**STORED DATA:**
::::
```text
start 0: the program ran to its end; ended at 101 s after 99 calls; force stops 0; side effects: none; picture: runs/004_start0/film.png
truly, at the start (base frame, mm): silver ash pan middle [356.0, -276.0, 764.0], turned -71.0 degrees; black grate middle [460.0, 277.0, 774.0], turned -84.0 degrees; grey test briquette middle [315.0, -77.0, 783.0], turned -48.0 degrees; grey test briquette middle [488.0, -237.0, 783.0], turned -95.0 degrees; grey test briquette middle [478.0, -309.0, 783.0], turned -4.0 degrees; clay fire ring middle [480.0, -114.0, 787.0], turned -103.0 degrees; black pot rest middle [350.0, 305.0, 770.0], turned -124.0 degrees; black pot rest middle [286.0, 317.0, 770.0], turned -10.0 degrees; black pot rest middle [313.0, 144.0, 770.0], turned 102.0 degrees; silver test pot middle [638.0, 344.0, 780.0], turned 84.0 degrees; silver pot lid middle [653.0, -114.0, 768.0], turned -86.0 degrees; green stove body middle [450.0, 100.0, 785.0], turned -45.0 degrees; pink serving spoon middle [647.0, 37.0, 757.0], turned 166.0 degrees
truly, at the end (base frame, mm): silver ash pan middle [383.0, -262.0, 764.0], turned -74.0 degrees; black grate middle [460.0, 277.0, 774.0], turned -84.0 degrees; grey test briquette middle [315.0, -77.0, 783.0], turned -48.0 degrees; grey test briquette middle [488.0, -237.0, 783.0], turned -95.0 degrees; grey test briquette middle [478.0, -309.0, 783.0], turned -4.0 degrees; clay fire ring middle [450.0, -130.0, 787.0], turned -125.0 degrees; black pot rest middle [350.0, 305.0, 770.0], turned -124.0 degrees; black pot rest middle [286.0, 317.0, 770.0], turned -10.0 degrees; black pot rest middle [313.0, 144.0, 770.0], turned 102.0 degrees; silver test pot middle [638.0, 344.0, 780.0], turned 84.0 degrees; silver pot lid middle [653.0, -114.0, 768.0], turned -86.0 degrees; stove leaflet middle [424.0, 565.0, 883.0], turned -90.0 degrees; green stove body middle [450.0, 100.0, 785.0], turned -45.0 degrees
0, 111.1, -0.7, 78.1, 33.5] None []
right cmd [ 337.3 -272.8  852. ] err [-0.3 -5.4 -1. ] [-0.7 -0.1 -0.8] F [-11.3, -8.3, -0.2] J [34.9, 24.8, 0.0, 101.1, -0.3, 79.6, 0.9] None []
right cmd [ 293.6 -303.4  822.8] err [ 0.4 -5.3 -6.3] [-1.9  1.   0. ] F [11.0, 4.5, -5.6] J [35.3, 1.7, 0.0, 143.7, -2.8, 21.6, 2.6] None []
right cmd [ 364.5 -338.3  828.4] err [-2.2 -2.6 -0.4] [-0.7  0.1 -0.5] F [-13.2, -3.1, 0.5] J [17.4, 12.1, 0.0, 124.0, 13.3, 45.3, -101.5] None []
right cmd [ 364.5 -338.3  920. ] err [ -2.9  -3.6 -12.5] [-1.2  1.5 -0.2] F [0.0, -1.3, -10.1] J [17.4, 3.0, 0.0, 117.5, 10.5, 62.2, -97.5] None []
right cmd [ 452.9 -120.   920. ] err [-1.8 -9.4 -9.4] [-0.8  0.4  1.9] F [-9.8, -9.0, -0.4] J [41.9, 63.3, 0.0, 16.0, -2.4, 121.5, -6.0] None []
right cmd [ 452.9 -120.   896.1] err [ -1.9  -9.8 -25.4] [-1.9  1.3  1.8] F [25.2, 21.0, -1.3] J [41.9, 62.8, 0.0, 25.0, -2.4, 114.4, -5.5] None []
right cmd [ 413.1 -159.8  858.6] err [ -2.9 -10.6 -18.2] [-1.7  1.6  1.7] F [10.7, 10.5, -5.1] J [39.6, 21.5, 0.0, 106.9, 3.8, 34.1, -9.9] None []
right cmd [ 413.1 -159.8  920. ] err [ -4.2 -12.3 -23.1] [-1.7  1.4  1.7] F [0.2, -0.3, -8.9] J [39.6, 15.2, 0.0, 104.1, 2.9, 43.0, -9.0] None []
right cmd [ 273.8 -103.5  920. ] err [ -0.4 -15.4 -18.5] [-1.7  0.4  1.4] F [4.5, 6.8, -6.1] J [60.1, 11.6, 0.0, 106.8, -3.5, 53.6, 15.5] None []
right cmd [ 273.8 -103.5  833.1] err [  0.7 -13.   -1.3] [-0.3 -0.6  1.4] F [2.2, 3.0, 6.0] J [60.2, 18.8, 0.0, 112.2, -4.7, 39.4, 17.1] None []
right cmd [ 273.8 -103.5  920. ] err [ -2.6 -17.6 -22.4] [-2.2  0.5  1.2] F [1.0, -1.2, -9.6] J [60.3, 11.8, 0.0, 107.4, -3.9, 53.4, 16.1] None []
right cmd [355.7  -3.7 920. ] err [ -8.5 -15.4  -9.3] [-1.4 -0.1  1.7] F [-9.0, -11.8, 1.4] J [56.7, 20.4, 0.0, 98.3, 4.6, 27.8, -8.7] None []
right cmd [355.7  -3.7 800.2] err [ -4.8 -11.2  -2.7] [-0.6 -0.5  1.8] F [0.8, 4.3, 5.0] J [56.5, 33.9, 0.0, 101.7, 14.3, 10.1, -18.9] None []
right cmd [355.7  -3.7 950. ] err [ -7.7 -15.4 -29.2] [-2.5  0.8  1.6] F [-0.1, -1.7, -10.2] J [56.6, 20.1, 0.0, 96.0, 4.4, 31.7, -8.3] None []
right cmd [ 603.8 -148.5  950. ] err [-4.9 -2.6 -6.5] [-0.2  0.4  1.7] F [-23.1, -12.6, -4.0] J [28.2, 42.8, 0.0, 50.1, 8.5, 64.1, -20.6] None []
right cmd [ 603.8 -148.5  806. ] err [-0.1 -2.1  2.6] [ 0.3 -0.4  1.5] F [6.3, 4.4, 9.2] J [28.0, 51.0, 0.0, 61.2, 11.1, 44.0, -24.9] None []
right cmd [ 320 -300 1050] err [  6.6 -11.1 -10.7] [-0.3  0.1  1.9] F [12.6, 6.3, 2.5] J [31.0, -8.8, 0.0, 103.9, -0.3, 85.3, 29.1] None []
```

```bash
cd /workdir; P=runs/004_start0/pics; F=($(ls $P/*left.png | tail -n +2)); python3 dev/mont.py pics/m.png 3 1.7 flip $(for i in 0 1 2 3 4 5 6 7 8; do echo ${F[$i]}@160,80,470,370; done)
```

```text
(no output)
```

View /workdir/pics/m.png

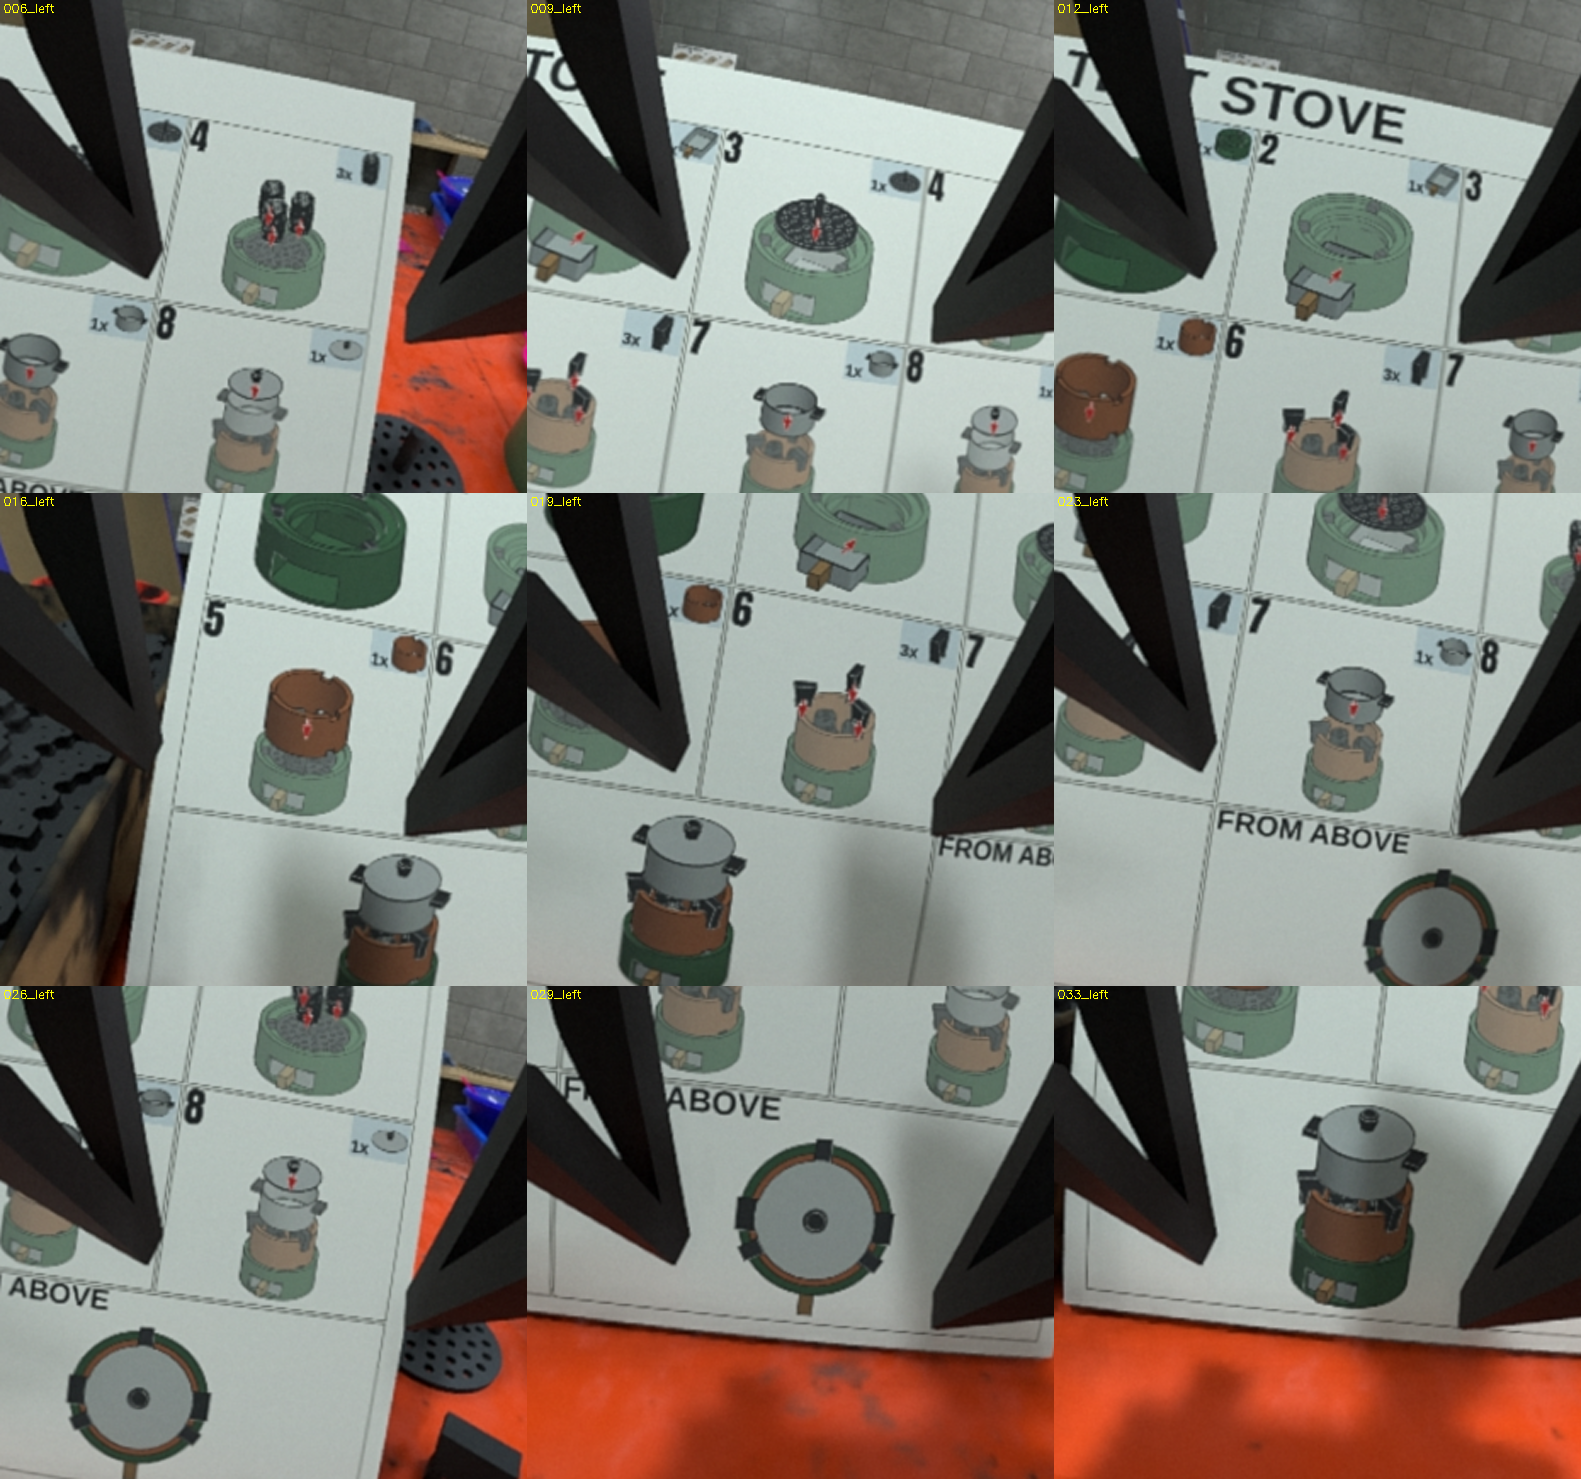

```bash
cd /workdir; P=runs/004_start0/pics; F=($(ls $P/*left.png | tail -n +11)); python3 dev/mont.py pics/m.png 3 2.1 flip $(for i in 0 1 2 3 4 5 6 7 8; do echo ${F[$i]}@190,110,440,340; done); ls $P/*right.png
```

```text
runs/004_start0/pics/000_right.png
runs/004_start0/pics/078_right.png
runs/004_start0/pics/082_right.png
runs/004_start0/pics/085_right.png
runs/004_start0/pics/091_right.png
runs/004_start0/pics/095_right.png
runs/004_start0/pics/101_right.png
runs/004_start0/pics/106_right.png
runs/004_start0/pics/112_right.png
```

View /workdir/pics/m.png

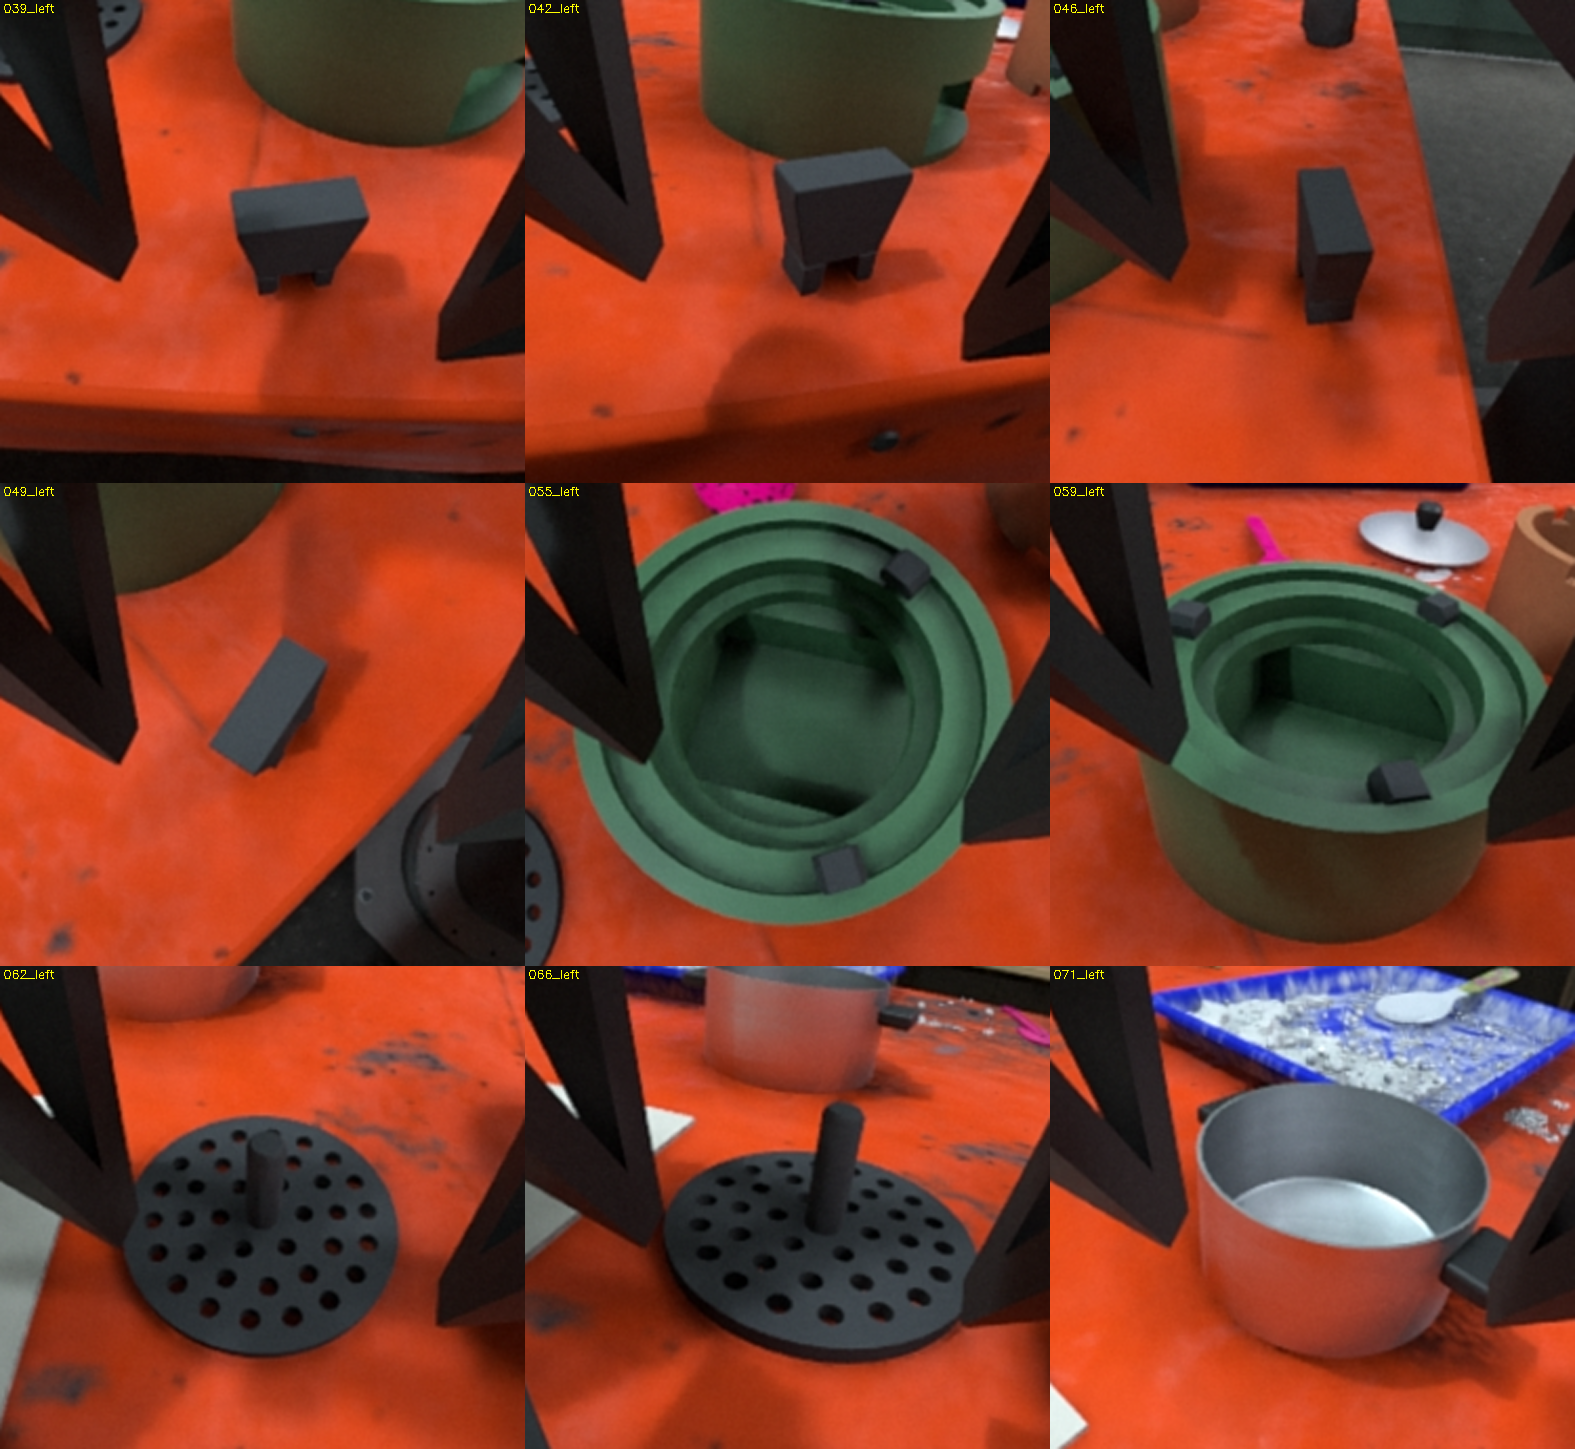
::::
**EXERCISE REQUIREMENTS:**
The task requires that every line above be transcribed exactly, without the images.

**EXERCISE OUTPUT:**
```text
start 0: the program ran to its end; ended at 101 s after 99 calls; force stops 0; side effects: none; picture: runs/004_start0/film.png
truly, at the start (base frame, mm): silver ash pan middle [356.0, -276.0, 764.0], turned -71.0 degrees; black grate middle [460.0, 277.0, 774.0], turned -84.0 degrees; grey test briquette middle [315.0, -77.0, 783.0], turned -48.0 degrees; grey test briquette middle [488.0, -237.0, 783.0], turned -95.0 degrees; grey test briquette middle [478.0, -309.0, 783.0], turned -4.0 degrees; clay fire ring middle [480.0, -114.0, 787.0], turned -103.0 degrees; black pot rest middle [350.0, 305.0, 770.0], turned -124.0 degrees; black pot rest middle [286.0, 317.0, 770.0], turned -10.0 degrees; black pot rest middle [313.0, 144.0, 770.0], turned 102.0 degrees; silver test pot middle [638.0, 344.0, 780.0], turned 84.0 degrees; silver pot lid middle [653.0, -114.0, 768.0], turned -86.0 degrees; green stove body middle [450.0, 100.0, 785.0], turned -45.0 degrees; pink serving spoon middle [647.0, 37.0, 757.0], turned 166.0 degrees
truly, at the end (base frame, mm): silver ash pan middle [383.0, -262.0, 764.0], turned -74.0 degrees; black grate middle [460.0, 277.0, 774.0], turned -84.0 degrees; grey test briquette middle [315.0, -77.0, 783.0], turned -48.0 degrees; grey test briquette middle [488.0, -237.0, 783.0], turned -95.0 degrees; grey test briquette middle [478.0, -309.0, 783.0], turned -4.0 degrees; clay fire ring middle [450.0, -130.0, 787.0], turned -125.0 degrees; black pot rest middle [350.0, 305.0, 770.0], turned -124.0 degrees; black pot rest middle [286.0, 317.0, 770.0], turned -10.0 degrees; black pot rest middle [313.0, 144.0, 770.0], turned 102.0 degrees; silver test pot middle [638.0, 344.0, 780.0], turned 84.0 degrees; silver pot lid middle [653.0, -114.0, 768.0], turned -86.0 degrees; stove leaflet middle [424.0, 565.0, 883.0], turned -90.0 degrees; green stove body middle [450.0, 100.0, 785.0], turned -45.0 degrees
0, 111.1, -0.7, 78.1, 33.5] None []
right cmd [ 337.3 -272.8  852. ] err [-0.3 -5.4 -1. ] [-0.7 -0.1 -0.8] F [-11.3, -8.3, -0.2] J [34.9, 24.8, 0.0, 101.1, -0.3, 79.6, 0.9] None []
right cmd [ 293.6 -303.4  822.8] err [ 0.4 -5.3 -6.3] [-1.9  1.   0. ] F [11.0, 4.5, -5.6] J [35.3, 1.7, 0.0, 143.7, -2.8, 21.6, 2.6] None []
right cmd [ 364.5 -338.3  828.4] err [-2.2 -2.6 -0.4] [-0.7  0.1 -0.5] F [-13.2, -3.1, 0.5] J [17.4, 12.1, 0.0, 124.0, 13.3, 45.3, -101.5] None []
right cmd [ 364.5 -338.3  920. ] err [ -2.9  -3.6 -12.5] [-1.2  1.5 -0.2] F [0.0, -1.3, -10.1] J [17.4, 3.0, 0.0, 117.5, 10.5, 62.2, -97.5] None []
right cmd [ 452.9 -120.   920. ] err [-1.8 -9.4 -9.4] [-0.8  0.4  1.9] F [-9.8, -9.0, -0.4] J [41.9, 63.3, 0.0, 16.0, -2.4, 121.5, -6.0] None []
right cmd [ 452.9 -120.   896.1] err [ -1.9  -9.8 -25.4] [-1.9  1.3  1.8] F [25.2, 21.0, -1.3] J [41.9, 62.8, 0.0, 25.0, -2.4, 114.4, -5.5] None []
right cmd [ 413.1 -159.8  858.6] err [ -2.9 -10.6 -18.2] [-1.7  1.6  1.7] F [10.7, 10.5, -5.1] J [39.6, 21.5, 0.0, 106.9, 3.8, 34.1, -9.9] None []
right cmd [ 413.1 -159.8  920. ] err [ -4.2 -12.3 -23.1] [-1.7  1.4  1.7] F [0.2, -0.3, -8.9] J [39.6, 15.2, 0.0, 104.1, 2.9, 43.0, -9.0] None []
right cmd [ 273.8 -103.5  920. ] err [ -0.4 -15.4 -18.5] [-1.7  0.4  1.4] F [4.5, 6.8, -6.1] J [60.1, 11.6, 0.0, 106.8, -3.5, 53.6, 15.5] None []
right cmd [ 273.8 -103.5  833.1] err [  0.7 -13.   -1.3] [-0.3 -0.6  1.4] F [2.2, 3.0, 6.0] J [60.2, 18.8, 0.0, 112.2, -4.7, 39.4, 17.1] None []
right cmd [ 273.8 -103.5  920. ] err [ -2.6 -17.6 -22.4] [-2.2  0.5  1.2] F [1.0, -1.2, -9.6] J [60.3, 11.8, 0.0, 107.4, -3.9, 53.4, 16.1] None []
right cmd [355.7  -3.7 920. ] err [ -8.5 -15.4  -9.3] [-1.4 -0.1  1.7] F [-9.0, -11.8, 1.4] J [56.7, 20.4, 0.0, 98.3, 4.6, 27.8, -8.7] None []
right cmd [355.7  -3.7 800.2] err [ -4.8 -11.2  -2.7] [-0.6 -0.5  1.8] F [0.8, 4.3, 5.0] J [56.5, 33.9, 0.0, 101.7, 14.3, 10.1, -18.9] None []
right cmd [355.7  -3.7 950. ] err [ -7.7 -15.4 -29.2] [-2.5  0.8  1.6] F [-0.1, -1.7, -10.2] J [56.6, 20.1, 0.0, 96.0, 4.4, 31.7, -8.3] None []
right cmd [ 603.8 -148.5  950. ] err [-4.9 -2.6 -6.5] [-0.2  0.4  1.7] F [-23.1, -12.6, -4.0] J [28.2, 42.8, 0.0, 50.1, 8.5, 64.1, -20.6] None []
right cmd [ 603.8 -148.5  806. ] err [-0.1 -2.1  2.6] [ 0.3 -0.4  1.5] F [6.3, 4.4, 9.2] J [28.0, 51.0, 0.0, 61.2, 11.1, 44.0, -24.9] None []
right cmd [ 320 -300 1050] err [  6.6 -11.1 -10.7] [-0.3  0.1  1.9] F [12.6, 6.3, 2.5] J [31.0, -8.8, 0.0, 103.9, -0.3, 85.3, 29.1] None []
```

```bash
cd /workdir; P=runs/004_start0/pics; F=($(ls $P/*left.png | tail -n +2)); python3 dev/mont.py pics/m.png 3 1.7 flip $(for i in 0 1 2 3 4 5 6 7 8; do echo ${F[$i]}@160,80,470,370; done)
```

```text
(no output)
```

View /workdir/pics/m.png


```bash
cd /workdir; P=runs/004_start0/pics; F=($(ls $P/*left.png | tail -n +11)); python3 dev/mont.py pics/m.png 3 2.1 flip $(for i in 0 1 2 3 4 5 6 7 8; do echo ${F[$i]}@190,110,440,340; done); ls $P/*right.png
```

```text
runs/004_start0/pics/000_right.png
runs/004_start0/pics/078_right.png
runs/004_start0/pics/082_right.png
runs/004_start0/pics/085_right.png
runs/004_start0/pics/091_right.png
runs/004_start0/pics/095_right.png
runs/004_start0/pics/101_right.png
runs/004_start0/pics/106_right.png
runs/004_start0/pics/112_right.png
```

View /workdir/pics/m.png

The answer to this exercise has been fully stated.